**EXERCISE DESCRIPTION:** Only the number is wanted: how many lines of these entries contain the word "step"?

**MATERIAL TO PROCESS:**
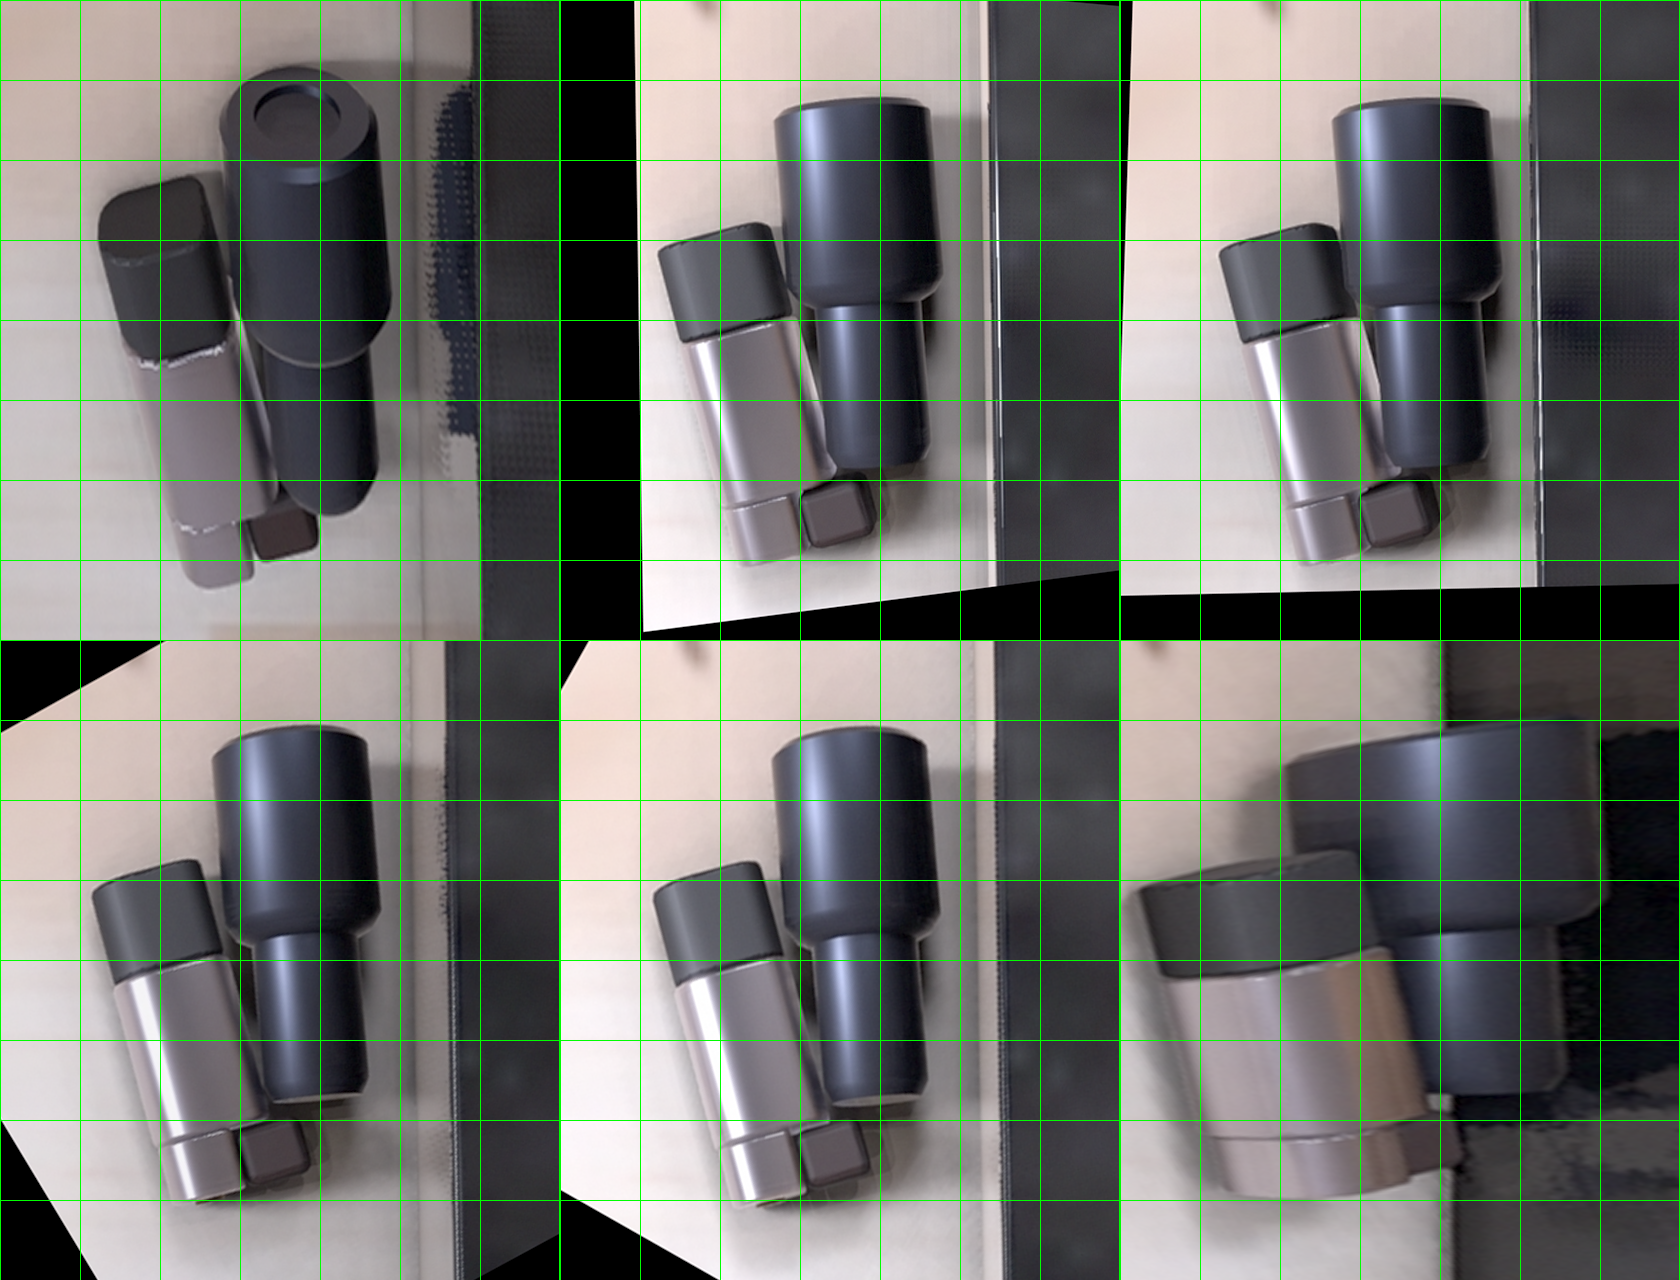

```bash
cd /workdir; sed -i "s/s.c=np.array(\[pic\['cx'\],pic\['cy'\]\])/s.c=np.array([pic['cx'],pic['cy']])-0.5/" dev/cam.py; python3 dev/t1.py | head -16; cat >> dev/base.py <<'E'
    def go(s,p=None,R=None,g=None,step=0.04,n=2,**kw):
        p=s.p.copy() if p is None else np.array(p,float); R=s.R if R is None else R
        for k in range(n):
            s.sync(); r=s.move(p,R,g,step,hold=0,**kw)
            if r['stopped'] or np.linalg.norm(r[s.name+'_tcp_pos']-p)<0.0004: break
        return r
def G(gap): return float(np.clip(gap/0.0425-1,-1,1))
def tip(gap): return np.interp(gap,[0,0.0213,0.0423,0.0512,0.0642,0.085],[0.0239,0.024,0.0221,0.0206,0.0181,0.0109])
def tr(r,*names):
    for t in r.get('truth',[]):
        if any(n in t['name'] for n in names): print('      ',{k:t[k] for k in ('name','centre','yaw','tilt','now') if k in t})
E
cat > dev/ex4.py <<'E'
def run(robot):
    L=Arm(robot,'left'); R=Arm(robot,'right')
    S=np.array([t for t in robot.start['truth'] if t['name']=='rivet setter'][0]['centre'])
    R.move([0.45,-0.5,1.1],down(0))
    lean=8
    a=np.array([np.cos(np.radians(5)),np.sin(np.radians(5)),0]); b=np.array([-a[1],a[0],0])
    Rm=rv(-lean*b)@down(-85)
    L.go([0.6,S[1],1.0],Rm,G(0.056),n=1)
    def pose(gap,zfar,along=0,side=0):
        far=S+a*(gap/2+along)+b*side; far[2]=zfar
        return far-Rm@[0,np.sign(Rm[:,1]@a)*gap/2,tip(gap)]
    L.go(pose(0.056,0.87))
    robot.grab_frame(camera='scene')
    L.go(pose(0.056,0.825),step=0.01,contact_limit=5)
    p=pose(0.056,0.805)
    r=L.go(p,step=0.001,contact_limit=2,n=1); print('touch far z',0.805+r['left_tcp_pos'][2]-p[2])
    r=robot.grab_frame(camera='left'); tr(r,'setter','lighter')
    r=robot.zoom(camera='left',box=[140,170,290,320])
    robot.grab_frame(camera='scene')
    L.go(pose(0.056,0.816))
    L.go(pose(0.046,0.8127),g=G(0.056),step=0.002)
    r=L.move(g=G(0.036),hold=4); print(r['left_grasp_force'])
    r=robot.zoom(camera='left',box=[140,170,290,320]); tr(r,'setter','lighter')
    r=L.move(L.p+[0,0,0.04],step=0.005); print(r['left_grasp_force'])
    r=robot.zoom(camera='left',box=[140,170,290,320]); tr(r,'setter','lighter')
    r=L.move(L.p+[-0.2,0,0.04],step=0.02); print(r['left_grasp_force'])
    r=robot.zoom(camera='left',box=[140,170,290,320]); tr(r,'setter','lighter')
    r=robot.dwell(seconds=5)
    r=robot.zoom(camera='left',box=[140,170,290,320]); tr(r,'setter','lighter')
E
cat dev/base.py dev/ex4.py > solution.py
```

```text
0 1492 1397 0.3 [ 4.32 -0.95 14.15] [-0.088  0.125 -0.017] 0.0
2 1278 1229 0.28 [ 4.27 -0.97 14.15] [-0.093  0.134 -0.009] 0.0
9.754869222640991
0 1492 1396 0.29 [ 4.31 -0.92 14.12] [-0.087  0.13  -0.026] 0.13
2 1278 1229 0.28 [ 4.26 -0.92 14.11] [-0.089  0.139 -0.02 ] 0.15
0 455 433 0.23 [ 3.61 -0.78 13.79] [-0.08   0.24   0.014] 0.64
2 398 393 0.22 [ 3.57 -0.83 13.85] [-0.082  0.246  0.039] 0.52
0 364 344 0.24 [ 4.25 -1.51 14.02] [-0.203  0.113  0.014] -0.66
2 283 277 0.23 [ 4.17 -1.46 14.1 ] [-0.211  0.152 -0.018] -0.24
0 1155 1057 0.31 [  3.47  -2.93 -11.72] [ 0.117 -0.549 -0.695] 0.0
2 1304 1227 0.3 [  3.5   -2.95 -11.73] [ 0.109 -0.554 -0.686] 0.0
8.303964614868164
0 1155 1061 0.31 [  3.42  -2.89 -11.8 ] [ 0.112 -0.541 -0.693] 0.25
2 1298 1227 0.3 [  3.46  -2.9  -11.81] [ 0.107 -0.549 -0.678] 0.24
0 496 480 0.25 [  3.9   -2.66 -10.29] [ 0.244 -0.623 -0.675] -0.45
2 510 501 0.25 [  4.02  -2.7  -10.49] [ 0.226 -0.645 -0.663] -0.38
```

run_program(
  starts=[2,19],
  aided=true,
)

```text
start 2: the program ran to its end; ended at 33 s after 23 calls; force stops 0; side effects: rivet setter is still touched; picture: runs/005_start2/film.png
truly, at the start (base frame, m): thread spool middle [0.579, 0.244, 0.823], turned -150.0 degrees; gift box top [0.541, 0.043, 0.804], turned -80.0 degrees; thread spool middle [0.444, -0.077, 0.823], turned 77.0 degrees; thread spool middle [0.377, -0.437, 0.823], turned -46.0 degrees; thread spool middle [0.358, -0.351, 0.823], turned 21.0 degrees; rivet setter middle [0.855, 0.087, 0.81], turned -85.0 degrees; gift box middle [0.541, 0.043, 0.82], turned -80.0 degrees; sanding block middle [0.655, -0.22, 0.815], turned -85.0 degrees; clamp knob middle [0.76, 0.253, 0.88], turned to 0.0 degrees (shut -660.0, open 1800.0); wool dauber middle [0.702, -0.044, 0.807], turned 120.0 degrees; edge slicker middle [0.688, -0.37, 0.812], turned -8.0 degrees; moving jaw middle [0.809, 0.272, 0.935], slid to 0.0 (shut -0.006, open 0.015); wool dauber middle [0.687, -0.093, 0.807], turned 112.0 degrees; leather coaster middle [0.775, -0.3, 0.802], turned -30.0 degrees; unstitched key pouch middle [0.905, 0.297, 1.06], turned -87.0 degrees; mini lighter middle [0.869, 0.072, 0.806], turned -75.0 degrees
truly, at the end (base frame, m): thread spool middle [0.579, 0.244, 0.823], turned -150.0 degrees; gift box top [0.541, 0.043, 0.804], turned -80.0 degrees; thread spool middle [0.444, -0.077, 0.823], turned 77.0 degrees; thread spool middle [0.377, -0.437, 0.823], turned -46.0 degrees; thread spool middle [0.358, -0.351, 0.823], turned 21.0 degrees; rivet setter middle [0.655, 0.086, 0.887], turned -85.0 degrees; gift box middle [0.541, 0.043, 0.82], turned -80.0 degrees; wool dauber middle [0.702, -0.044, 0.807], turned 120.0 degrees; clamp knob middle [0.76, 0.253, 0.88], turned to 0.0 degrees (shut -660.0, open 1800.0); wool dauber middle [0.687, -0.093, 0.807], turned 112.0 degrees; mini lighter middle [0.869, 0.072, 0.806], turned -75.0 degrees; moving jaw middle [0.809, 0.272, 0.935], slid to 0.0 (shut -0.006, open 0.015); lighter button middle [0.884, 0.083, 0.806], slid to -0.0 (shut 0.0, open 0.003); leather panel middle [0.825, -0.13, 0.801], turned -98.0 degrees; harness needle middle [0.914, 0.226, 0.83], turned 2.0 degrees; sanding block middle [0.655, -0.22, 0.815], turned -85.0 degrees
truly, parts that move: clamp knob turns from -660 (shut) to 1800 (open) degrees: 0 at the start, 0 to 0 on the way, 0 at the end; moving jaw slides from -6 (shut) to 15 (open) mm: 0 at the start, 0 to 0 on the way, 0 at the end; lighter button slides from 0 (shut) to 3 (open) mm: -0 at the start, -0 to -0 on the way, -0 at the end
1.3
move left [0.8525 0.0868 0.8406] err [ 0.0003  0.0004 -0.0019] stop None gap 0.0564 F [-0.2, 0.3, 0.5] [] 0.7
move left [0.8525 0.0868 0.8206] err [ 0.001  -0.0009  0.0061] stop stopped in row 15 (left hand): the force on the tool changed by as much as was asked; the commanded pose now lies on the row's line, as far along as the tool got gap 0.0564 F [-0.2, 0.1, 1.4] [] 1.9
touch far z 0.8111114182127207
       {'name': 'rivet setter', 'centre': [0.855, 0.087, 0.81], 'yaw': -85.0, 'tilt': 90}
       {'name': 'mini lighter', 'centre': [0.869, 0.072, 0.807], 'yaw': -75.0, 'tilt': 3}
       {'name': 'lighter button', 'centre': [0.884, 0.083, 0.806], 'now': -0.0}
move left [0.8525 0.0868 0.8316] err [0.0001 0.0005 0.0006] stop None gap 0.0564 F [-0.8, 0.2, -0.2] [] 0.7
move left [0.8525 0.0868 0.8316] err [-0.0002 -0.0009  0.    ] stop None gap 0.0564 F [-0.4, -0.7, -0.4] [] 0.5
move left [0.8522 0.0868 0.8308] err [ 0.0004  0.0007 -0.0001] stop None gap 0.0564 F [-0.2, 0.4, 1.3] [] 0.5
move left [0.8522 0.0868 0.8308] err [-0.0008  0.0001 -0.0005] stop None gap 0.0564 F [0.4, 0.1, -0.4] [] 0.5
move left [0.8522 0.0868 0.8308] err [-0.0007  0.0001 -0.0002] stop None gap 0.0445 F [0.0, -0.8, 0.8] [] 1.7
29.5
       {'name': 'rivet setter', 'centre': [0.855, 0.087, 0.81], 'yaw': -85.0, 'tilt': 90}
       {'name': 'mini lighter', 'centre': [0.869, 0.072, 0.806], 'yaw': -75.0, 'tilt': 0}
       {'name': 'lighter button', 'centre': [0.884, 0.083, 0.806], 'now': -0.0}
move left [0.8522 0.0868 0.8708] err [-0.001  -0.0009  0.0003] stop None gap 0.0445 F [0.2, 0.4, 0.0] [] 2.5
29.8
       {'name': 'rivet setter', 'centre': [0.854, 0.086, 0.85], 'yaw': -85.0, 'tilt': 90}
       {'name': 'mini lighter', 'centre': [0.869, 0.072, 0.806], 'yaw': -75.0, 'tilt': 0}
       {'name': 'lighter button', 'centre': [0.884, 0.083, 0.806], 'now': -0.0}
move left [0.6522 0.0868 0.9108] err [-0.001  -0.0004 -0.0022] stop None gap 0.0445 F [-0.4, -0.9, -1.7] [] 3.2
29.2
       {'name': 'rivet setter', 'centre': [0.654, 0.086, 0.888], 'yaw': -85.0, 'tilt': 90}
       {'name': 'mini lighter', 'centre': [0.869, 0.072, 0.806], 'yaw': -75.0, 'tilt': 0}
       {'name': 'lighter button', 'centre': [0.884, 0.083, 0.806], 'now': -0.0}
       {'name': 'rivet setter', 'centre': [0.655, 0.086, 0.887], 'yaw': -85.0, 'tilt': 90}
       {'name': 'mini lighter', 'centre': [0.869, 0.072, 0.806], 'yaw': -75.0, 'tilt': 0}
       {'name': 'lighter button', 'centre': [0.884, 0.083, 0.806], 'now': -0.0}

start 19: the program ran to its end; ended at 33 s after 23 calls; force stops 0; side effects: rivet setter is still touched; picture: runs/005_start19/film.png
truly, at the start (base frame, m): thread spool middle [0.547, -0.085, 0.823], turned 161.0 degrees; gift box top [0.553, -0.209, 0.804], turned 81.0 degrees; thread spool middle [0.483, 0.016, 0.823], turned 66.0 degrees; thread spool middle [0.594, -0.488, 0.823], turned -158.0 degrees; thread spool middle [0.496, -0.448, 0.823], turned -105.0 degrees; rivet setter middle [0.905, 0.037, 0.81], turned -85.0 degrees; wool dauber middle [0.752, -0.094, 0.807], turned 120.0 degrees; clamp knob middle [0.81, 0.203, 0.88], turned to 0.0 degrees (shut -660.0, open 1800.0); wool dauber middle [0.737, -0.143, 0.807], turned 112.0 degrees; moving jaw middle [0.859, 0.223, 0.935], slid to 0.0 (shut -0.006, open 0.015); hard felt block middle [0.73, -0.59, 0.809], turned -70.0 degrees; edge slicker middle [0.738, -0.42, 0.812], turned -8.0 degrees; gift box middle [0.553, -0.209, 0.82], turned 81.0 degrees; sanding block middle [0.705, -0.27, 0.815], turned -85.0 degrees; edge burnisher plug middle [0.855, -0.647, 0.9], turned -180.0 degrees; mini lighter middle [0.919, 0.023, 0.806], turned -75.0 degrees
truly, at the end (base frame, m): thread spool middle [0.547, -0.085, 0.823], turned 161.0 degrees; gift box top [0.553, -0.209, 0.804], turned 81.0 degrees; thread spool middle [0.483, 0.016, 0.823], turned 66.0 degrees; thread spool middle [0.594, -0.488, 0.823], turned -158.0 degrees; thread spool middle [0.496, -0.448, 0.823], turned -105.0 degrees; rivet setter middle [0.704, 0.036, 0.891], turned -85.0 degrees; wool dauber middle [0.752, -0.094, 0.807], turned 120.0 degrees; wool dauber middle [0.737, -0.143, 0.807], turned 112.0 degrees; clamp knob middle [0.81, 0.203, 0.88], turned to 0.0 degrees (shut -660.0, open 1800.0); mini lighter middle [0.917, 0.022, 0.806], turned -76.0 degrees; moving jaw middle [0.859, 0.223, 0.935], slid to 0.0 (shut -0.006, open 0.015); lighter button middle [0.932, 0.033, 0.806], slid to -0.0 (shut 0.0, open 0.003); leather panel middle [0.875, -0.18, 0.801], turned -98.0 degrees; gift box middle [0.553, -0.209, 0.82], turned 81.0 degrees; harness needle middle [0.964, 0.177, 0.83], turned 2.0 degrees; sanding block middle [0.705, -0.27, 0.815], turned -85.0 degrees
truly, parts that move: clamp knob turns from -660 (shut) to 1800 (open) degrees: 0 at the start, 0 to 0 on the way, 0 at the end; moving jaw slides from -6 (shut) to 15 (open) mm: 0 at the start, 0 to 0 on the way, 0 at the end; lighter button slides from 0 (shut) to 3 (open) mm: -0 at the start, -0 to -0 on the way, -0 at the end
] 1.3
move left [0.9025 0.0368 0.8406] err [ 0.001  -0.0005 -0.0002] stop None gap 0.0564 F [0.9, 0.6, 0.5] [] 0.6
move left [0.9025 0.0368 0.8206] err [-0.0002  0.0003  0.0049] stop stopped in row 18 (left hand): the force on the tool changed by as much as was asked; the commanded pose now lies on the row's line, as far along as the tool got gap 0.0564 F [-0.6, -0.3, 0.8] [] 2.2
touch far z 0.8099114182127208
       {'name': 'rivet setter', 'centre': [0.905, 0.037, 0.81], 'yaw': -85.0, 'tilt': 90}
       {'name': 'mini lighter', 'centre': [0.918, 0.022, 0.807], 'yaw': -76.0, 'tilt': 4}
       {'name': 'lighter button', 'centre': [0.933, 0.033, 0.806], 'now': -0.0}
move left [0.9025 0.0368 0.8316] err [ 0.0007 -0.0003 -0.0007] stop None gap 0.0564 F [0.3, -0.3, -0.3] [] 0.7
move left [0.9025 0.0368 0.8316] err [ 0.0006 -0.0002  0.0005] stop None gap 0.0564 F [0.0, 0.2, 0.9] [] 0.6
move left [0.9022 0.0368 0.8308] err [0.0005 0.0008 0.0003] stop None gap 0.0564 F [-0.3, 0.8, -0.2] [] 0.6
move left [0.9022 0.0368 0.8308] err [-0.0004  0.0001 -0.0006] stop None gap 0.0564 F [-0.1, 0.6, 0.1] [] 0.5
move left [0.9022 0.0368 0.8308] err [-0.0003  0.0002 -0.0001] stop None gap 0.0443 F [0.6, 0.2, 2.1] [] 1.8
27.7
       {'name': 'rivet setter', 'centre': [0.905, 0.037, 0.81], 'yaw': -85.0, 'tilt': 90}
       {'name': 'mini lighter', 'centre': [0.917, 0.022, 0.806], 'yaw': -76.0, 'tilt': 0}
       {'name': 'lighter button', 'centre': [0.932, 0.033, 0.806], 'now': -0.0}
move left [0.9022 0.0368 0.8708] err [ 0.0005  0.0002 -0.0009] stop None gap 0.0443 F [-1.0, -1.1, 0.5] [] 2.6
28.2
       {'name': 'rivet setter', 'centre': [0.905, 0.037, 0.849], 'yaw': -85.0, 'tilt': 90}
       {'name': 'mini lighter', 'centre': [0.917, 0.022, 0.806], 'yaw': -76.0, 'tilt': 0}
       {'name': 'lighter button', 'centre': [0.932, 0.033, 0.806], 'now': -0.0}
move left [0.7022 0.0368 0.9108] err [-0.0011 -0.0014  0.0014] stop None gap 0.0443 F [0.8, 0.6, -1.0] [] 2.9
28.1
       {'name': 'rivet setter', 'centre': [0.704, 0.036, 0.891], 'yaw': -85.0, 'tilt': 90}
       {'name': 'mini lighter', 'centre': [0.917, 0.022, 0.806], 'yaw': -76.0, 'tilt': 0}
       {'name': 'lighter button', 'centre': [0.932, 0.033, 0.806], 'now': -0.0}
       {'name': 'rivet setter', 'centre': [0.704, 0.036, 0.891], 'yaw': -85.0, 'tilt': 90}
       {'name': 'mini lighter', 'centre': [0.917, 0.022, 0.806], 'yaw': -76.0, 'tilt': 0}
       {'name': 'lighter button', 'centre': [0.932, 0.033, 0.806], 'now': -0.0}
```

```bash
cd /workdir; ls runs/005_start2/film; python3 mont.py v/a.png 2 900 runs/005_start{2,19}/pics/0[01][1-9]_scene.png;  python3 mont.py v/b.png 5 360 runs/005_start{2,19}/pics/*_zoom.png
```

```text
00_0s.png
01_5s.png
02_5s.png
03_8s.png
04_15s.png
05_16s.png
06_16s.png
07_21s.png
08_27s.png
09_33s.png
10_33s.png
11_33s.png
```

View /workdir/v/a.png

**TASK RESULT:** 7